A Miscarriage of History: The Case of Adria K. Lawrence’s Imperial Rule and the Politics of Nationalism: Anti-Colonial Protest in the French Empire

Mohamed Dellal

Volume 16 Issue 3

Global Journal of Human-Social Science

The writing of history, as always, has been subject to biases, most of the time from those who call the shots, but sometimes from factors so insidious that it is very difficult to isolate them. Books of history written by approved authorities as well as by independent ones, are replete with such examples I do not have space for in this work. I need, however, to draw a line between deliberately sidestepped factors and those that, for one reason or another, have been omitted.
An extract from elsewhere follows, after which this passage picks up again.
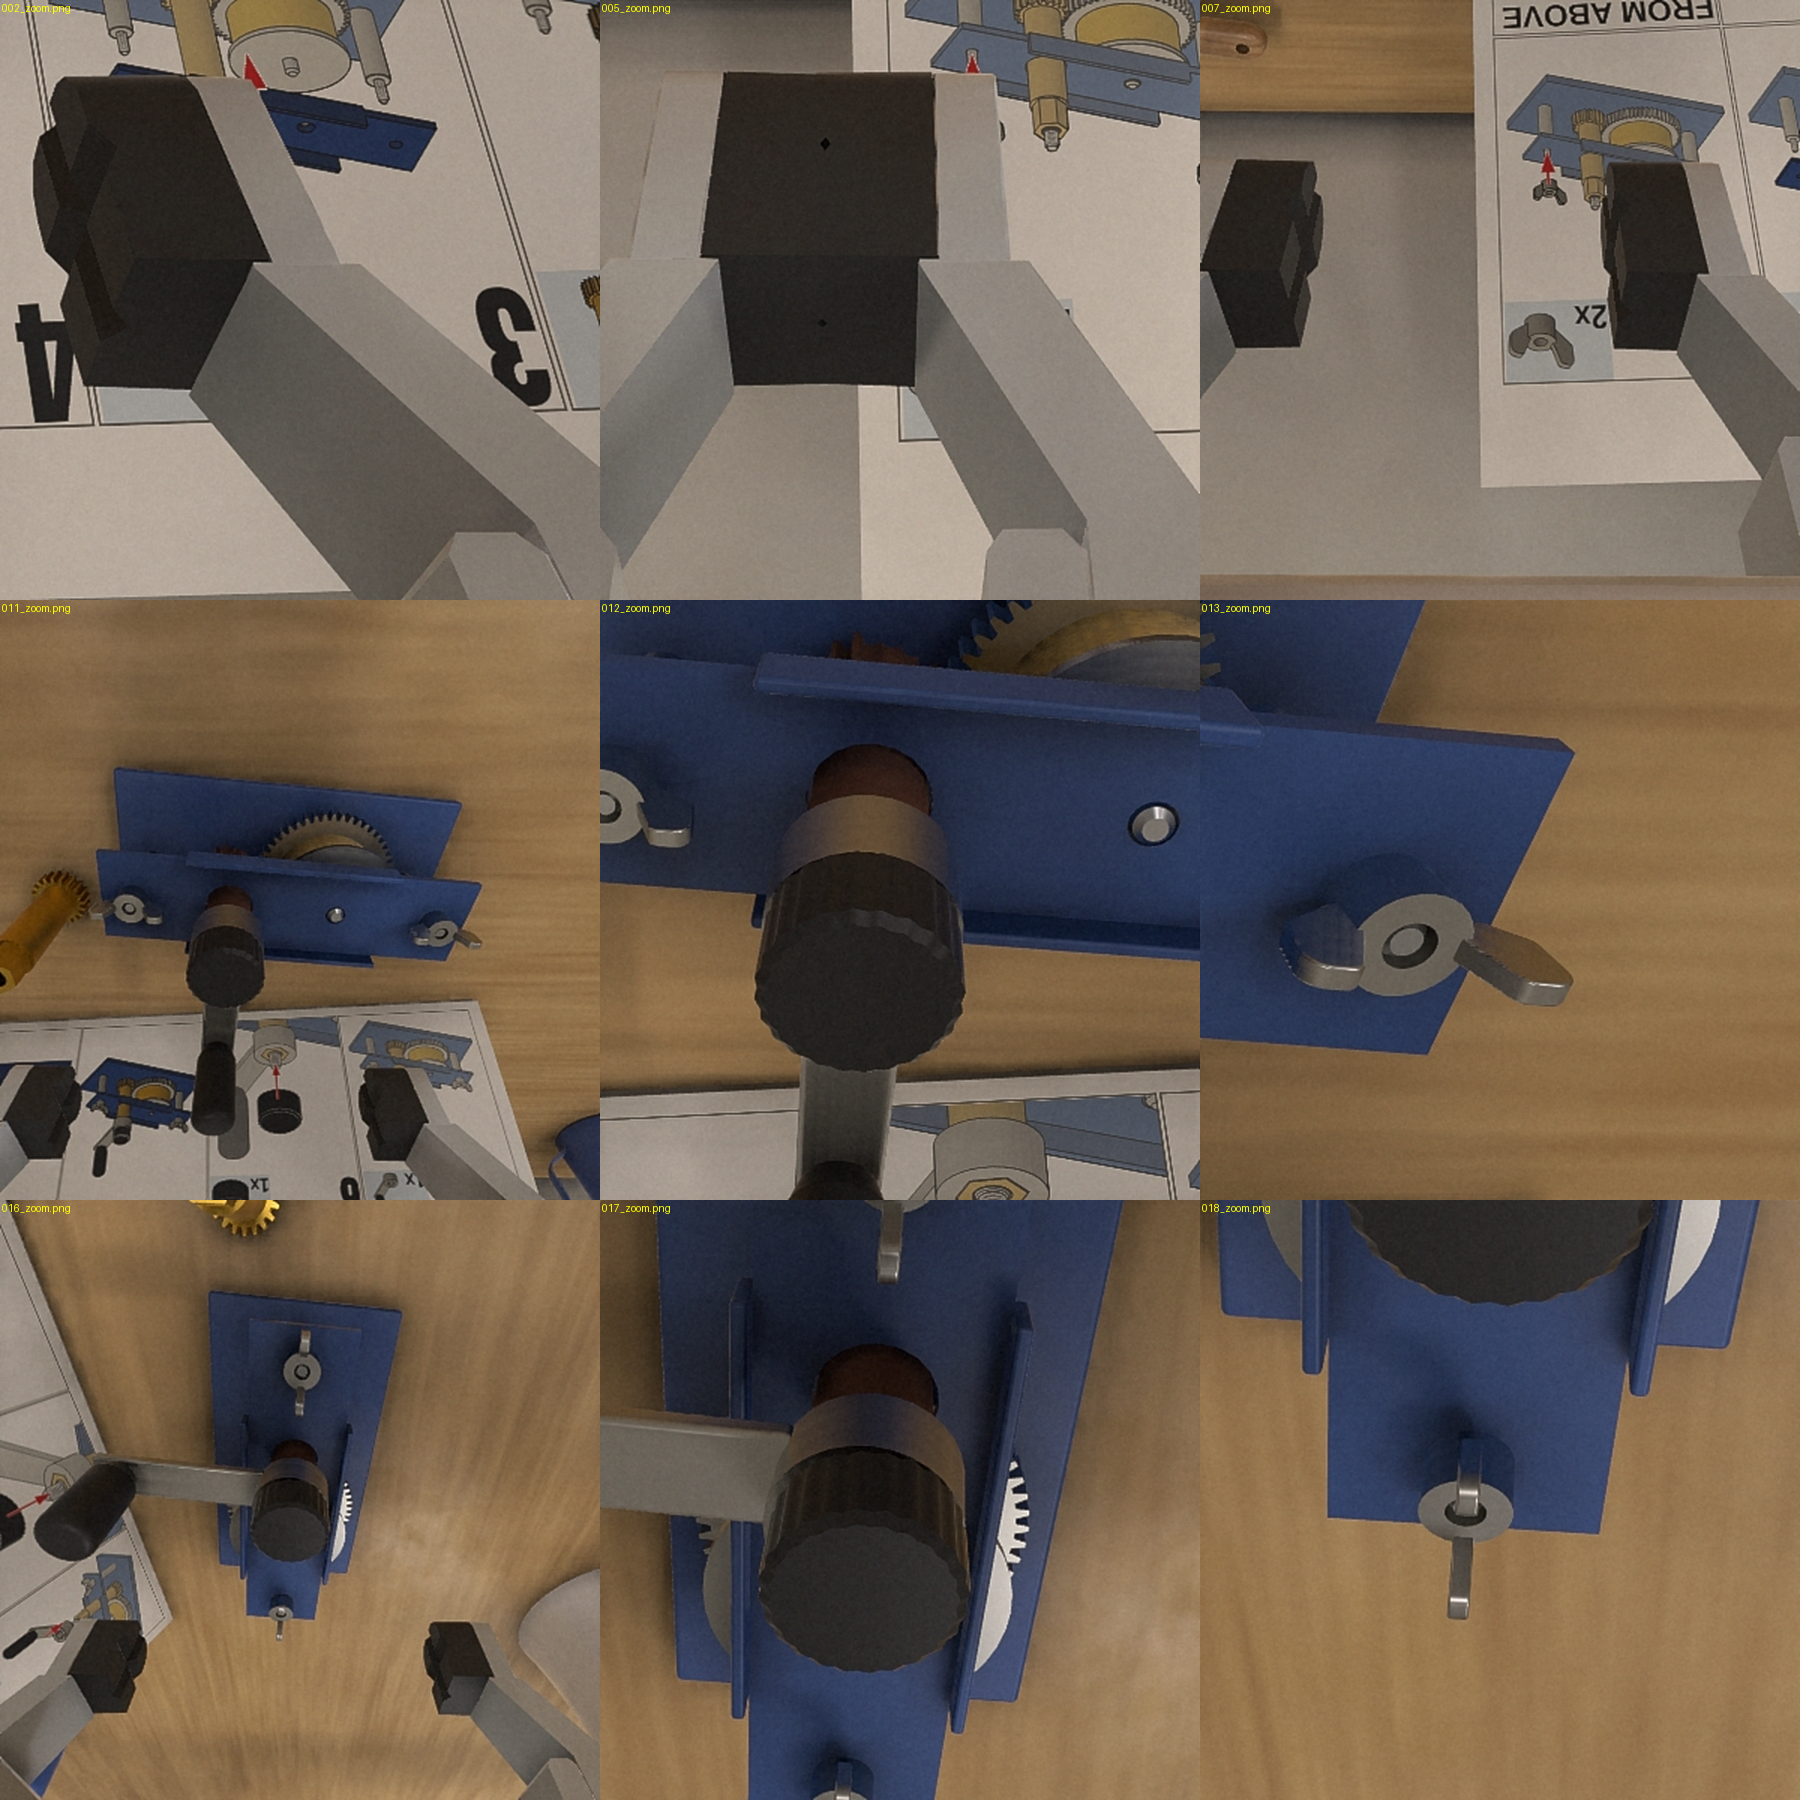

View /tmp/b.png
My concern in this paper is to highlight the factors that, willingly or not, are overlooked by the author of the book under focus for what I think are ideologically motivated reasons. Pragmatists (Donald Davidson 2001b; 2004; Richard Rorty 1979;1982; Willard Van Quine 1969;1990) and language philosophers (Gontard 1981), indeed, speak of a cultural phenomenon, a driving force among intellectuals, constituted by popular ideas (opinions and thoughts or ethical norms) which, quite often act as doxatic1 factors that either favor alignment behind them or condemn dissident voices. It is, therefore, a major concern of this paper to show that Lawrence, the author has fallen victim of such a phenomenon by truncating chunks of vital historical information of the colonies she has studied, and more particularly the Moroccan one.